First, the future risk assessment generates future weather data based on future climate scenarios. Then, the future climate risks are simulated using the generated weather data and estimated water demands of different water uses, which were modified according to the future climate and social-economic scenarios. The weather data in the baseline and future scenarios, which were generated on the same modeling basis, can be compared to examine the changes because of climate change. Moreover, by comparing the derived climate risks of the company in the baseline and future scenarios, the changes because of the climate and social-economic scenarios can be clarified. The causes of the risks are identified and related to the climate and social-economic scenarios. Hazard is mainly affected by climate scenarios, such as the stream flows in both wet and dry seasons. Exposure, such as the water supplies and demands of other water uses, and vulnerability mainly vary with the social-economic scenarios. The analysis of the causes of the risk helps to identify the origin of the risk and propose suitable adaptation measures.

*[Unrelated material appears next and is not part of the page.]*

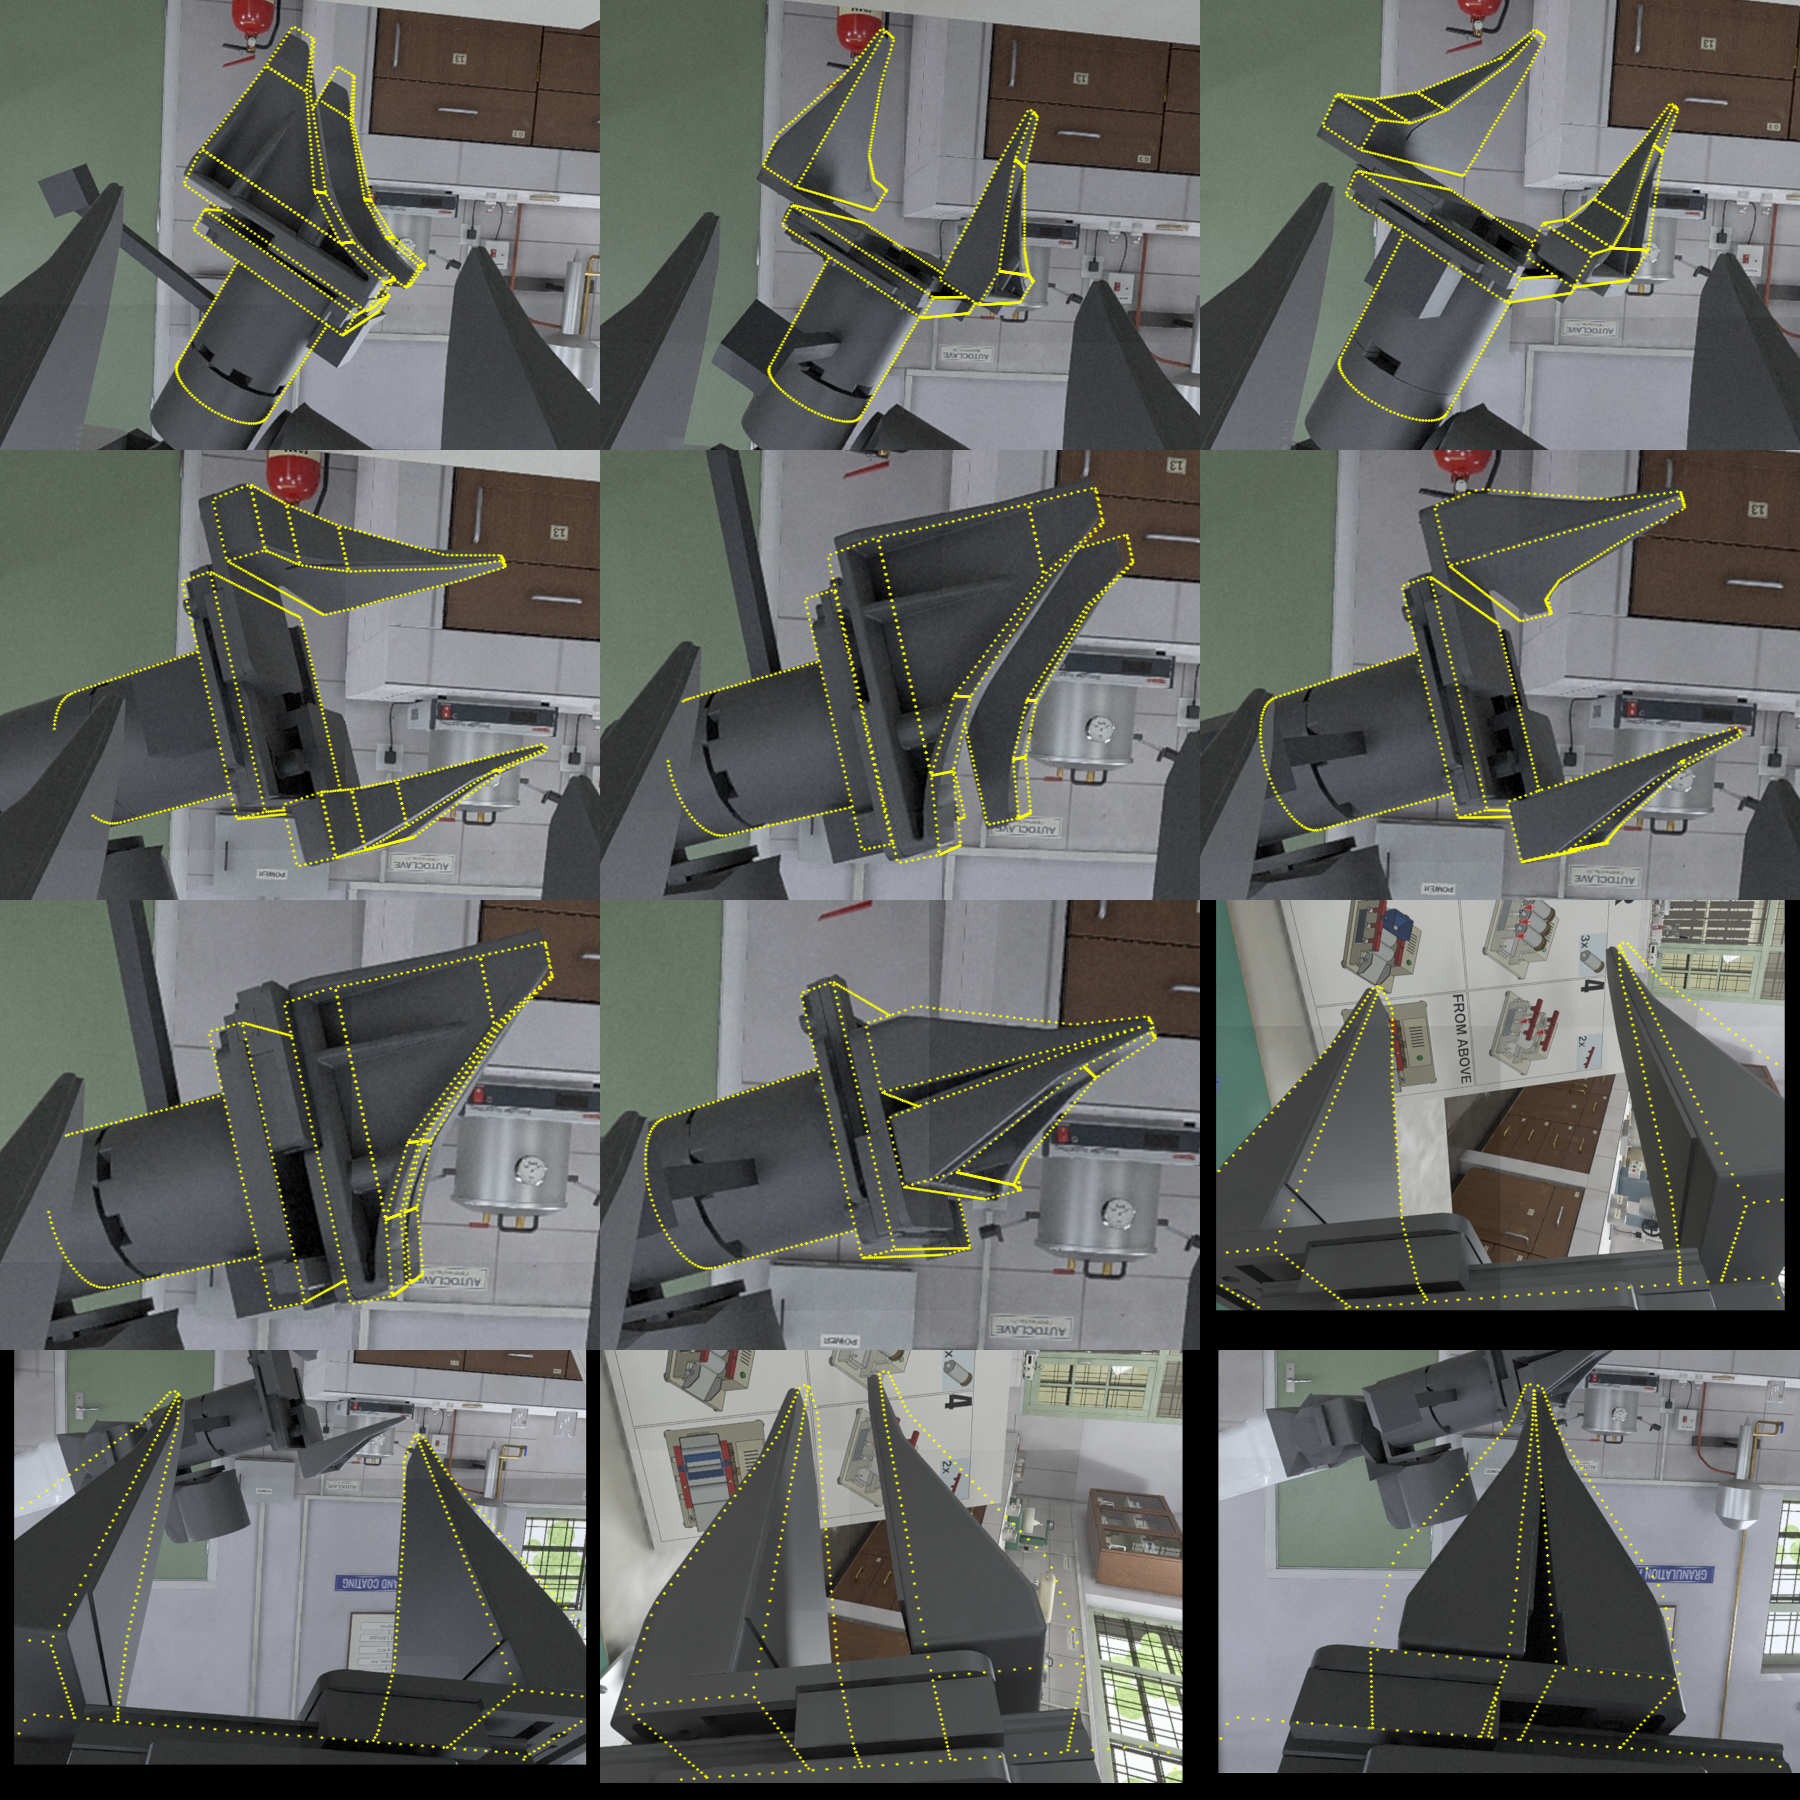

2.3. Identifying and Assessing the Adaptation Options

The risk assessment method is generalized to ensure its applicability to other places, so as the adaptation option identification and evaluation. With the risk information, the feasible adaptation options are first identified, and the effectiveness of the options is quantified. Then, a company can determine to implement the regional adaptation options or propose its own on-site measures.

2.3.1. Identifying the Adaptation Options

Understanding the causes of risks, i.e., the hazard, exposure, and vulnerability, helps one determine the effective adaptation options. The existing regional adaptation measures and options and the division of responsibilities can first be collected from the literatures. The adaptation measures and options implemented by the regional authorities or those requiring on-site investments of companies are identified. In addition, the companies can invest in regional adaptation measures that cannot be realized in time, or additional on-site measures considering the location, technology, financial resources, and operating objectives of the company. Finally, the feasible adaptation options are determined based on the integral assessment.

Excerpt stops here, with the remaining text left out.